What resulted were months of detours for traffic, congestion for the communities of Burlington and Mount Vernon, loss of business and $19.8 million for temporary and permanent replacement of the bridge.
Now the state is seeking to recoup $17 million of that, suing the truck driver and his employer, the pilot-car driver and her employer and the owner of the metal shed that was on the truck.
The state in its lawsuit, citing a Washington State Patrol investigation, claims that the truck driver was unaware of the actual height of his load, which was two inches taller than the bridge’s lowest height in the left southbound lane; that he failed to research the route and the needed clearances; that the pilot-car driver was distracted by a cell phone call and didn’t notify the truck driver when her clearance pole struck the bridge; and that the truck was following the pilot car too closely.
The state doesn’t escape some measure of responsibility here, as was noted in a National Transportation Safety Board investigation that faulted the state Department of Transportation for a voluntary route permit system that leaves it up to carriers to verify that their loads are within a route’s clearance limits.
The state has begun to address that weakness by creating a tool it calls a “vertical clearance trip planner,” a database of bridge and overpass heights that, when used by third parties to create trucking apps, would notify carriers of potential conflicts.

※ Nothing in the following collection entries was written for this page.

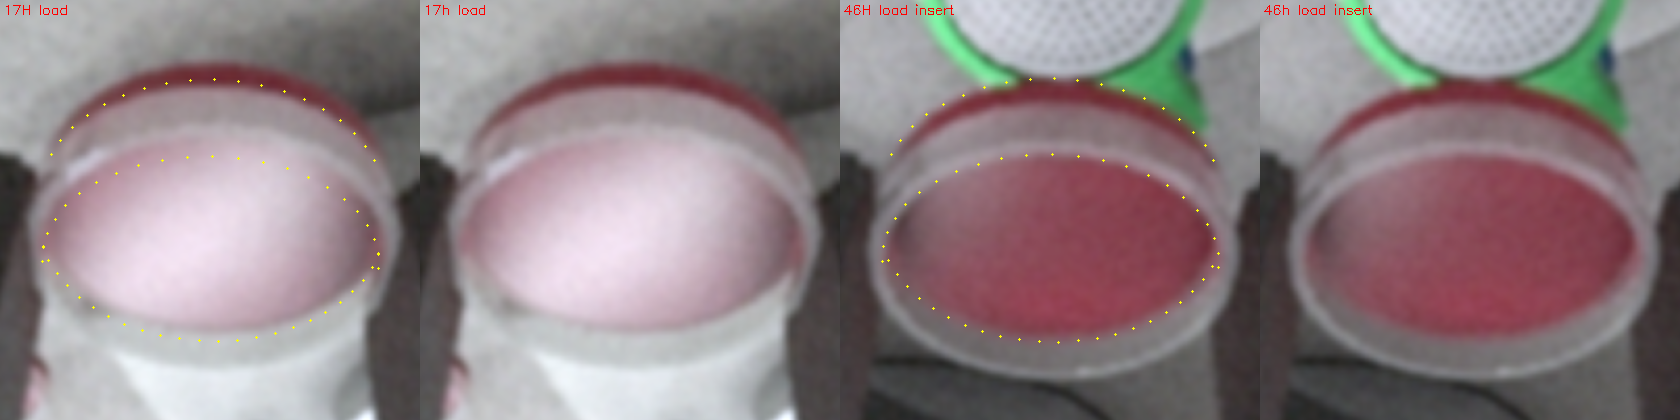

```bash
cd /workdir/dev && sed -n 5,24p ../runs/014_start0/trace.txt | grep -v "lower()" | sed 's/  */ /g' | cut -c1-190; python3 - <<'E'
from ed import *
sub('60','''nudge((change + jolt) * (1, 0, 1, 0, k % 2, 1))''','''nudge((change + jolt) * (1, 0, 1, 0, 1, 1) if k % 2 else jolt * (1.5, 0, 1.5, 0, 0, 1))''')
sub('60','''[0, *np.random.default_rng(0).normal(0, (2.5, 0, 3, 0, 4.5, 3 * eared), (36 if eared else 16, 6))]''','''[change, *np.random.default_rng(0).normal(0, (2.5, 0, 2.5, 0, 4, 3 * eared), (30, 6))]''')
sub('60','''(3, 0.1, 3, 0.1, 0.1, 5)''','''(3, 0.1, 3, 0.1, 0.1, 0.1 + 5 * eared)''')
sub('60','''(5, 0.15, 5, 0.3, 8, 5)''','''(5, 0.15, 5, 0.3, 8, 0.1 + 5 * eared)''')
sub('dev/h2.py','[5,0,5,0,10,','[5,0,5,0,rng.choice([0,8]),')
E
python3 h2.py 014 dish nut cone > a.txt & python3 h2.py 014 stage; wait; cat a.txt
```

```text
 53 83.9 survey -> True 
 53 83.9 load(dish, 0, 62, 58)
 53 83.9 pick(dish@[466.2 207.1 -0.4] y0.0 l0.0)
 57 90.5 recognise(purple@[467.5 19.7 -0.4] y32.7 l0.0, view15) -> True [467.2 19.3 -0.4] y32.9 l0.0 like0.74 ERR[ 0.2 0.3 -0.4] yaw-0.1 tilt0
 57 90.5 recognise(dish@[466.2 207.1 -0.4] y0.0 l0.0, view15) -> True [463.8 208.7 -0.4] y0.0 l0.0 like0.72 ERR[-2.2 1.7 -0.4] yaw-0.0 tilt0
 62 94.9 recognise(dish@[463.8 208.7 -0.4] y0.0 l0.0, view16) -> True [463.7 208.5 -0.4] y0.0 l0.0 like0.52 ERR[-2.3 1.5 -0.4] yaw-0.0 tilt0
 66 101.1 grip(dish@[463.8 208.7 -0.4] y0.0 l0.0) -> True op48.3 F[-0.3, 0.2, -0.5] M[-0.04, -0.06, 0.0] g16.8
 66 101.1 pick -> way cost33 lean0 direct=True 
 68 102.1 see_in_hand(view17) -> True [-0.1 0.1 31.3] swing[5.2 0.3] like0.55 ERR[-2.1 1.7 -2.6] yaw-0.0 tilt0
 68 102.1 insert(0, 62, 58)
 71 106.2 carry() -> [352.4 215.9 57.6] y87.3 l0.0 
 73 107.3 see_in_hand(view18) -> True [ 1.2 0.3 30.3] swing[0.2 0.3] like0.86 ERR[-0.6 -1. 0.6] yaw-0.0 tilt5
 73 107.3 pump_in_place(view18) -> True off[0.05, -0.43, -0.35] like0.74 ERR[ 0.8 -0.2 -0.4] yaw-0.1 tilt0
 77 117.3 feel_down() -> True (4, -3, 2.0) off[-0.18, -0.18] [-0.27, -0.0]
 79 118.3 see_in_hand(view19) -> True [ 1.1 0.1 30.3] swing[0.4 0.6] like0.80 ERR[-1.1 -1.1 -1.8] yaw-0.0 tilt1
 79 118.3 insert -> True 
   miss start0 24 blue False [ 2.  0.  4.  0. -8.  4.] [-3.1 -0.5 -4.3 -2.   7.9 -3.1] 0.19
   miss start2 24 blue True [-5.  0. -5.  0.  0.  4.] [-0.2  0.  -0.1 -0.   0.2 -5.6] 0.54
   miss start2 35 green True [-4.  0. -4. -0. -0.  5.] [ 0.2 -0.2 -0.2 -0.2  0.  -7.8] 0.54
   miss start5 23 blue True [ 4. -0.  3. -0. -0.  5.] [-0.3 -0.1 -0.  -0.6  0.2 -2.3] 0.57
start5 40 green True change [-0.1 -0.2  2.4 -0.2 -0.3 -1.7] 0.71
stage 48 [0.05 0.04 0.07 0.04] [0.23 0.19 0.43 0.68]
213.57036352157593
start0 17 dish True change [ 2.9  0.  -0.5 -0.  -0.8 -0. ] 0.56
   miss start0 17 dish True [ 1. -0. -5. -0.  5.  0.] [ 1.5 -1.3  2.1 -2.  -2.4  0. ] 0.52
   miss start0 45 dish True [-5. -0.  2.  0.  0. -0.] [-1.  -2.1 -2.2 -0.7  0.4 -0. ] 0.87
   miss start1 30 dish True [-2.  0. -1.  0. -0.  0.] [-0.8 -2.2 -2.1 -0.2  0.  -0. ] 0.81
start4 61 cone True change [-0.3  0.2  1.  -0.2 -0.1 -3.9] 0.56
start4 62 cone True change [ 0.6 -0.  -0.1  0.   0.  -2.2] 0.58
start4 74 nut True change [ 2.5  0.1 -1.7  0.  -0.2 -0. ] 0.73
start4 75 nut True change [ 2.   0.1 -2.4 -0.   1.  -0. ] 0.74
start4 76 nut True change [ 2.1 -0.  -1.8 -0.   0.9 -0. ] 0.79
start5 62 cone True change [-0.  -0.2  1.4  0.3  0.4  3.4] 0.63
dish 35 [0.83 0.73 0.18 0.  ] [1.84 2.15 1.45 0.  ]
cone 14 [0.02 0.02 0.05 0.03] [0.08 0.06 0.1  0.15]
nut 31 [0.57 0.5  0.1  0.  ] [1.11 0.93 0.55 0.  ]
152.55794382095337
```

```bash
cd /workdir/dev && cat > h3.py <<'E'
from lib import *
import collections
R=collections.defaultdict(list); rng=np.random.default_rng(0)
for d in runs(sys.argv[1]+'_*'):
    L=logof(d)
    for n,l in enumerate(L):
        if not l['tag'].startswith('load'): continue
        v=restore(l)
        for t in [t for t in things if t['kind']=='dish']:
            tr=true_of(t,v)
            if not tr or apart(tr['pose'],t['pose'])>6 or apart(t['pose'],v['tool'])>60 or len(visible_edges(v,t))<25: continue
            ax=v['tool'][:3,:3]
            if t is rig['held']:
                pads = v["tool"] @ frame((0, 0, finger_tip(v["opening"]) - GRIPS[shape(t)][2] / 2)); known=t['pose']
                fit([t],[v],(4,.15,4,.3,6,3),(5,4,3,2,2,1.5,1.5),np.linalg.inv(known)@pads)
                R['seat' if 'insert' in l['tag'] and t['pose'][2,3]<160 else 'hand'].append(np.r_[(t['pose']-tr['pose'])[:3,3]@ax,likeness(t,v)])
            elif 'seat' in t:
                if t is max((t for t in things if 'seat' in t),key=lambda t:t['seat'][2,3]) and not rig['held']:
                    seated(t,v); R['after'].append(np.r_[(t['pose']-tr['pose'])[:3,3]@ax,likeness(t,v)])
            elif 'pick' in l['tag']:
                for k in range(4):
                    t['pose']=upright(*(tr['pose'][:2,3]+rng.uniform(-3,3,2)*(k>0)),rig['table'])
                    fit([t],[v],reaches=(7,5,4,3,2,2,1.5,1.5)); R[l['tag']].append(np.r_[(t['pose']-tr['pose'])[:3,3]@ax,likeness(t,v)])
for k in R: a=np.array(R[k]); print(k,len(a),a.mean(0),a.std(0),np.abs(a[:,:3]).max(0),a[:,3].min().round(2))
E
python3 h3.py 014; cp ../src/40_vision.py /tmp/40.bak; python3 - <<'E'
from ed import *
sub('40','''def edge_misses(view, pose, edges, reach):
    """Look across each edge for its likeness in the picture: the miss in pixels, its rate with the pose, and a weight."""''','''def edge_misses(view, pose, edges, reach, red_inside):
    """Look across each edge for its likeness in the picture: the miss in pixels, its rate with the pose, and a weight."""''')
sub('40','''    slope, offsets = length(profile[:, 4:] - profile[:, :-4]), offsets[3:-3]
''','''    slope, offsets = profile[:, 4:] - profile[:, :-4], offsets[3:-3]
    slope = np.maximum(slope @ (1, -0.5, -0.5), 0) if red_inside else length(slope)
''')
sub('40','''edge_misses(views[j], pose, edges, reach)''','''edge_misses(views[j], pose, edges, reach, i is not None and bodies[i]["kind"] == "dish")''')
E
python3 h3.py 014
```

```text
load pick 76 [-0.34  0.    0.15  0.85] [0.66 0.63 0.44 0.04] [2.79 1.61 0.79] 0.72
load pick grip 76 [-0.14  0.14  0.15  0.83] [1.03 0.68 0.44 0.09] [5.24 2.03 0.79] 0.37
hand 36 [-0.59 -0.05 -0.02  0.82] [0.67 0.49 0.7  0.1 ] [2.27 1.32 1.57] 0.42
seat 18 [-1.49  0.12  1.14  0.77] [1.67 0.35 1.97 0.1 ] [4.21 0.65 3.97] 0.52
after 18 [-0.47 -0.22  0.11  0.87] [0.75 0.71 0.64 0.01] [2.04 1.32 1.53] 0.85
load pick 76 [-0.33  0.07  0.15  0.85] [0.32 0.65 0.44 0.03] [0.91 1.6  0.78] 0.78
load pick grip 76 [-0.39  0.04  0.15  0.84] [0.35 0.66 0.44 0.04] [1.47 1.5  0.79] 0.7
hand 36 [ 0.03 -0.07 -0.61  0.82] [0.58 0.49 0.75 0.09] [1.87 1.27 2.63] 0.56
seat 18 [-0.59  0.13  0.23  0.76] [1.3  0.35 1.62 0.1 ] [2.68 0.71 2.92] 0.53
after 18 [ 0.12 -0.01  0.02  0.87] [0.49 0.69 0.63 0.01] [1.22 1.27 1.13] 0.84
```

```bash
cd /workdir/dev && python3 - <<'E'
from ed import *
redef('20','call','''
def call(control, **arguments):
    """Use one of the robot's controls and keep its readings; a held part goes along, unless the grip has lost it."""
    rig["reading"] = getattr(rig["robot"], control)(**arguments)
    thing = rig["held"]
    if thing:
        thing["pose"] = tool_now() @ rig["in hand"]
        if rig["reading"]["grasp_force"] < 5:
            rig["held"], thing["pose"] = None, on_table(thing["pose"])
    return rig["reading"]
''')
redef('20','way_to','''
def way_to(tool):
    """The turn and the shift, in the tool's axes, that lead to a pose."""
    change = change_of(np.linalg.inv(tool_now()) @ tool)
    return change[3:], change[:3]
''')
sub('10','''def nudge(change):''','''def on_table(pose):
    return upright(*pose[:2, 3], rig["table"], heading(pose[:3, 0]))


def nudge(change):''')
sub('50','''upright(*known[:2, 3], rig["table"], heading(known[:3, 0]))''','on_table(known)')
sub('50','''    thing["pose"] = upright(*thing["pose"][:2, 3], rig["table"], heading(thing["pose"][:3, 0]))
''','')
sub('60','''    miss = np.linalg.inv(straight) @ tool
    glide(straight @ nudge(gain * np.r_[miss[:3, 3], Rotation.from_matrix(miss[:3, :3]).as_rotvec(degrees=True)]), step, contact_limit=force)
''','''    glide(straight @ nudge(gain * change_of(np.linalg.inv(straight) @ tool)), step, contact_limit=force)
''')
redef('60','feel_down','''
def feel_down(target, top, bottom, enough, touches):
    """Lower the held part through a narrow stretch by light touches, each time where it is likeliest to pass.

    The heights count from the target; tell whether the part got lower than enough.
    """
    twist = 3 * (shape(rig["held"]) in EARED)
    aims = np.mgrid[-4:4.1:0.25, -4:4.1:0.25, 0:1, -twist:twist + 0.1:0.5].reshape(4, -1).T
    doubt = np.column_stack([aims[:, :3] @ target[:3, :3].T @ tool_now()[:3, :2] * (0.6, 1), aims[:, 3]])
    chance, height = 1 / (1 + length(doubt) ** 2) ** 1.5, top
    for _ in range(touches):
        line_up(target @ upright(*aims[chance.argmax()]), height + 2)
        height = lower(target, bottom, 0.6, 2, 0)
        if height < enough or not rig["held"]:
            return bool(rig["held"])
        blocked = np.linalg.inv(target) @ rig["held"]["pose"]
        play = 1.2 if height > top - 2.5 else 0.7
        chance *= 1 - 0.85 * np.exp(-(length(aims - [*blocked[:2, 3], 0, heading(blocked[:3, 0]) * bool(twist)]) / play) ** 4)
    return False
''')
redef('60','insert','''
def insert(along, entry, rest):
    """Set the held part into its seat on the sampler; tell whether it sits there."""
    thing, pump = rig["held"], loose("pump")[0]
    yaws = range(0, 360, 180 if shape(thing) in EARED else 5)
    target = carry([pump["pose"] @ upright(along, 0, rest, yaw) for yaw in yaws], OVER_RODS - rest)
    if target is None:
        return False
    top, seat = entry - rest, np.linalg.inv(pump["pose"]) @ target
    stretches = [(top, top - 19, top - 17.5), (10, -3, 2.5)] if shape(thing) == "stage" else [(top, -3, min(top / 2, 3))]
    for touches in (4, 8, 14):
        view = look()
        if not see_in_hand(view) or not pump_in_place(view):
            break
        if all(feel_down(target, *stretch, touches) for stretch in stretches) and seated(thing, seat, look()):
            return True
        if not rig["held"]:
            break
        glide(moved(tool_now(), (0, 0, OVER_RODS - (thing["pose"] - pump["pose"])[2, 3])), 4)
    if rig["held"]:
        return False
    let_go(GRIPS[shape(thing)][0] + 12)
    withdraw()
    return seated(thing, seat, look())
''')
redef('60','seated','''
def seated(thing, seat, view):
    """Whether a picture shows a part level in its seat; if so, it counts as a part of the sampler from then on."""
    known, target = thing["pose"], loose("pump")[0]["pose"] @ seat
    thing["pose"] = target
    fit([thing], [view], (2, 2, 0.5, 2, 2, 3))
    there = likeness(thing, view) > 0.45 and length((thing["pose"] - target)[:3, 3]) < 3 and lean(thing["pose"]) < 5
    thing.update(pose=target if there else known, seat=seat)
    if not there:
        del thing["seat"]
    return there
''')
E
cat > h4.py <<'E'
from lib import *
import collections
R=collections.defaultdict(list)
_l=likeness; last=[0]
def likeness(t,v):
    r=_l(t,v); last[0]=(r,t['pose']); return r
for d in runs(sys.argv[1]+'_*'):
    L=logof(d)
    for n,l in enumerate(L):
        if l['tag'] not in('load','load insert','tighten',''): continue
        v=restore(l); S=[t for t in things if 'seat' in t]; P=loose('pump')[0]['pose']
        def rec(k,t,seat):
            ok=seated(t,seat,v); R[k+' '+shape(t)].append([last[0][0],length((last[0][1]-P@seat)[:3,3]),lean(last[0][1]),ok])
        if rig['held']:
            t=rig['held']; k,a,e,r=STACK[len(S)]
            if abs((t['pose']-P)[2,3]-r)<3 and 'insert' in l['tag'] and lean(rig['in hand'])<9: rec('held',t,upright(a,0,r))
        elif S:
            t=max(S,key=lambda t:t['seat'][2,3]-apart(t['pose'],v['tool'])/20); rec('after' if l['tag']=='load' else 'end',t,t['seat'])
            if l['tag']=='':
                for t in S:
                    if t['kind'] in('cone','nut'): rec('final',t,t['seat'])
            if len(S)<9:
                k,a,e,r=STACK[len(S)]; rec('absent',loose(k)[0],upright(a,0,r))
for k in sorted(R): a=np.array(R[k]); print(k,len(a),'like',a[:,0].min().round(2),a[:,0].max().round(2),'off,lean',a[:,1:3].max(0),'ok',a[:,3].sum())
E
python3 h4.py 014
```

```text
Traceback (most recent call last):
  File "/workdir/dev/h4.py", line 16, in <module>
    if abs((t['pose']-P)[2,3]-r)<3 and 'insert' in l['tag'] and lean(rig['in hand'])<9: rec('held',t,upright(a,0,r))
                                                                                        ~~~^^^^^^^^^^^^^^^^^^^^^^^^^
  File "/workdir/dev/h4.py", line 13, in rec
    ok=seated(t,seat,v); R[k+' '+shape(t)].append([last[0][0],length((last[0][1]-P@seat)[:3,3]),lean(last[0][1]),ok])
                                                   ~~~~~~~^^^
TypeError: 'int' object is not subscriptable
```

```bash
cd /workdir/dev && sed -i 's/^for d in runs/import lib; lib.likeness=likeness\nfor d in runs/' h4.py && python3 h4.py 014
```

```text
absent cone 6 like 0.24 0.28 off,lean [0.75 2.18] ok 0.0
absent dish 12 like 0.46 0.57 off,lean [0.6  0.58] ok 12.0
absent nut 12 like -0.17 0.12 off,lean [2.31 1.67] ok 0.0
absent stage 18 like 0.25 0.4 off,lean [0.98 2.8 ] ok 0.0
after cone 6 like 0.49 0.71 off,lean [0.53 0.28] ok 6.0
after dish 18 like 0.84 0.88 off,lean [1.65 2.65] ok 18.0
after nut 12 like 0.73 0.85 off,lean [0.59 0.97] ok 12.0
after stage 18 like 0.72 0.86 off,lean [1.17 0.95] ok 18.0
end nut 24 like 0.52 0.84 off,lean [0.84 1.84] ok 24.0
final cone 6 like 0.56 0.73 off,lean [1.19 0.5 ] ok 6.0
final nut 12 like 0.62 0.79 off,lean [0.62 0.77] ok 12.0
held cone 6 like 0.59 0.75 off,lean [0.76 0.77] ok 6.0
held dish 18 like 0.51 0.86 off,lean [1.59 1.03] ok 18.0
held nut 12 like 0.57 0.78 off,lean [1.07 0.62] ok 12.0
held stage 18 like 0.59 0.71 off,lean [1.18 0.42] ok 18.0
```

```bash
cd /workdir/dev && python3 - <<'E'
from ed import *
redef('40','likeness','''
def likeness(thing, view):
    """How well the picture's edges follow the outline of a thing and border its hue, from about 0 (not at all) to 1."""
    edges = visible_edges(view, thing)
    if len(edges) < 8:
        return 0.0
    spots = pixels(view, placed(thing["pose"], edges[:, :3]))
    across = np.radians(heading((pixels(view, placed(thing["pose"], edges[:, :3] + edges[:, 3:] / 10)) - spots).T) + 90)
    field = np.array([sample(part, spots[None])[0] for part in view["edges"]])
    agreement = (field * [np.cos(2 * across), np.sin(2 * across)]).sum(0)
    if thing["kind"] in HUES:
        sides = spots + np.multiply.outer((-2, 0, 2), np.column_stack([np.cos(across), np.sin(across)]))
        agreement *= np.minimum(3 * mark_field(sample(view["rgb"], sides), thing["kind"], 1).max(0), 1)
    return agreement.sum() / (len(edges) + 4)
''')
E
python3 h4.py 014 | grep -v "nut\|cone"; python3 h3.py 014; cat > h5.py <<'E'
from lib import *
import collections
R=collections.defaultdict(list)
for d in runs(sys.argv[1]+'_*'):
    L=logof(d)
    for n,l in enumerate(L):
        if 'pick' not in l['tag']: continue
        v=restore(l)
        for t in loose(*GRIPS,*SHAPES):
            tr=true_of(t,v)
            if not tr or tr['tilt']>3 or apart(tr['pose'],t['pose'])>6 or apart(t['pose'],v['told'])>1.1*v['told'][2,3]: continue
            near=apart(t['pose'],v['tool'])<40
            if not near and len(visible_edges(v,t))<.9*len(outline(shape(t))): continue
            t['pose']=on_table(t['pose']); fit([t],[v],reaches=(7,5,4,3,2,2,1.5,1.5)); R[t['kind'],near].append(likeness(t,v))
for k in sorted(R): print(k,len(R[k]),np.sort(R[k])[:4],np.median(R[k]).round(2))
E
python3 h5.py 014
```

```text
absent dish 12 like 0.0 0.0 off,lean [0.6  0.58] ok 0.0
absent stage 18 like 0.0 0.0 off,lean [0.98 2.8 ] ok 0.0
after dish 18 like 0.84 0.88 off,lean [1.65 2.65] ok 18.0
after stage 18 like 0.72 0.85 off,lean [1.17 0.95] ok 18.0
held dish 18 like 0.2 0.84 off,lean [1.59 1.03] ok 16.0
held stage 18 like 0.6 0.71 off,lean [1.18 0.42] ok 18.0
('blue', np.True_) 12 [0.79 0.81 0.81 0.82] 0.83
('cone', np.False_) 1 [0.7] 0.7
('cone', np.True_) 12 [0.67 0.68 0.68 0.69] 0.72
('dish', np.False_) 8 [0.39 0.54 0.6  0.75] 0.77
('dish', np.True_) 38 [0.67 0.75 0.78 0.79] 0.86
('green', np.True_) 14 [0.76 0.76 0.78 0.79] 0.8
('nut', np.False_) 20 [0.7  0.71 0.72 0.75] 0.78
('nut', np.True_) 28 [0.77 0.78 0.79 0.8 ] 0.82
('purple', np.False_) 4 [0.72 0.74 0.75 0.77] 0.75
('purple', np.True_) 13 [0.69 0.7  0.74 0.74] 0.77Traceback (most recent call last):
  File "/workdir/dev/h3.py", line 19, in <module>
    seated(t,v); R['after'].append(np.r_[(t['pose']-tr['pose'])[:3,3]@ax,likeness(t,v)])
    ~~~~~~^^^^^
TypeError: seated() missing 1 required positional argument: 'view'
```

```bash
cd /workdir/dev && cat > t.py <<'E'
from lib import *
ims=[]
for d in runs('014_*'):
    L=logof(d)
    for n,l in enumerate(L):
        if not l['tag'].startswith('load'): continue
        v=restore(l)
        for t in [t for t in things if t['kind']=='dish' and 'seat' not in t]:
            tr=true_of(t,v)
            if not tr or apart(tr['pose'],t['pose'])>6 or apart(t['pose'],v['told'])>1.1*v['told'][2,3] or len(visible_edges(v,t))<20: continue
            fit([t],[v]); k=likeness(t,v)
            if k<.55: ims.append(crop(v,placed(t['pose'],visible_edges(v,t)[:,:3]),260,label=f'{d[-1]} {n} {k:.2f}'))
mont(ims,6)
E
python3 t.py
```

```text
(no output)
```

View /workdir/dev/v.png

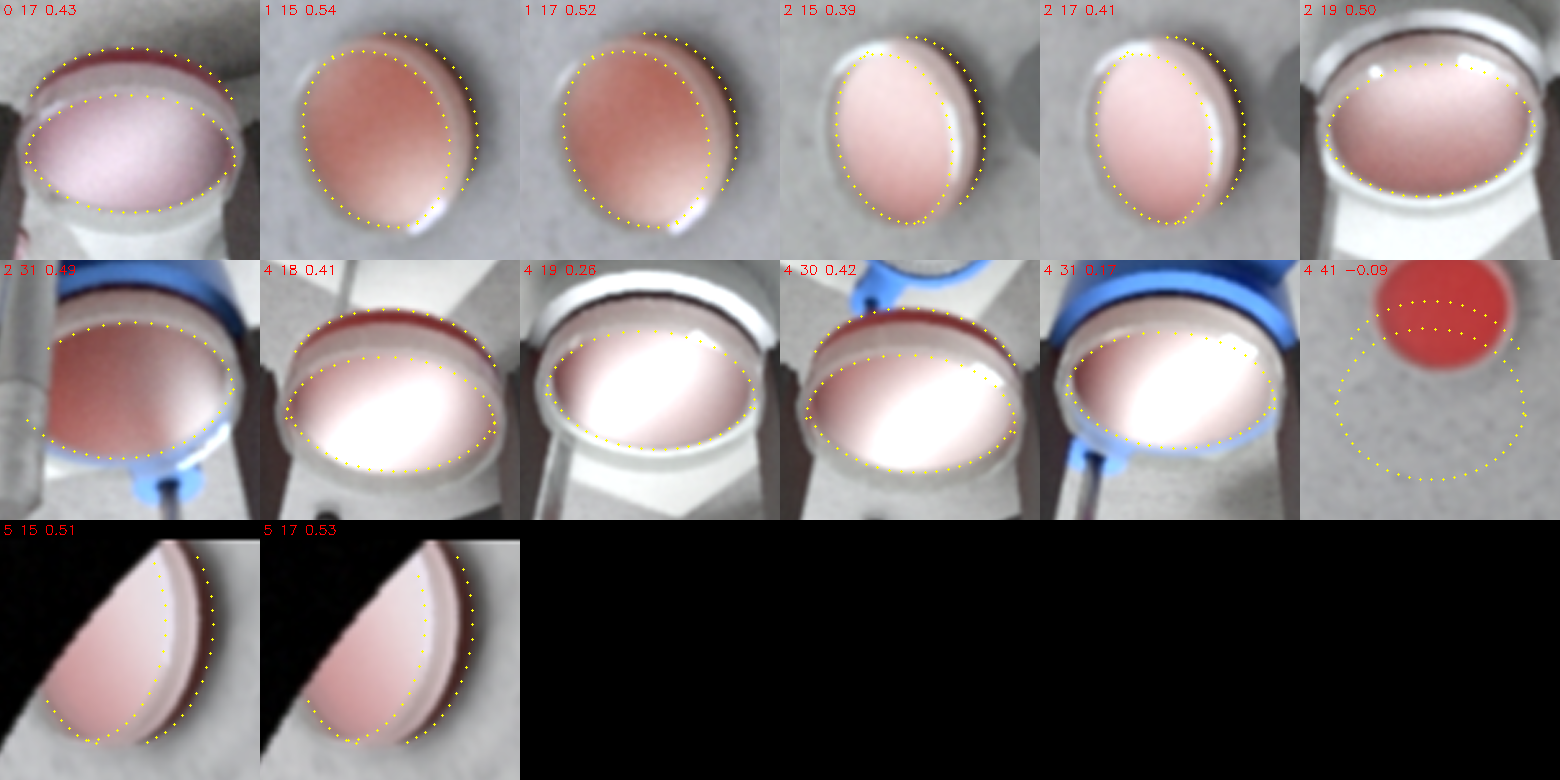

It sounds like a useful tool that trucking companies should take advantage of, but the state’s route permitting system remains a voluntary one that relies too heavily on carriers to use the system correctly, leaving bridges and underpasses vulnerable to human error.
Now that it has that database of clearance heights, the state ought to make use of that data, too, requiring that trucks with oversized loads stop at weigh stations early in their route to have their heights measured and checked against the database. It shouldn’t be a great expense to set up height stations that, even when no one is on duty, can check a load’s height and flash a warning if a load is not going to make it under a bridge. It might most quickly be added to the electronic screening equipment now used at 12 locations in the state that allow for trucks’ weight and other information to be checked as they pass under in the right-hand lane, without stopping.
The information is there; the trucking companies and the state just have to use it.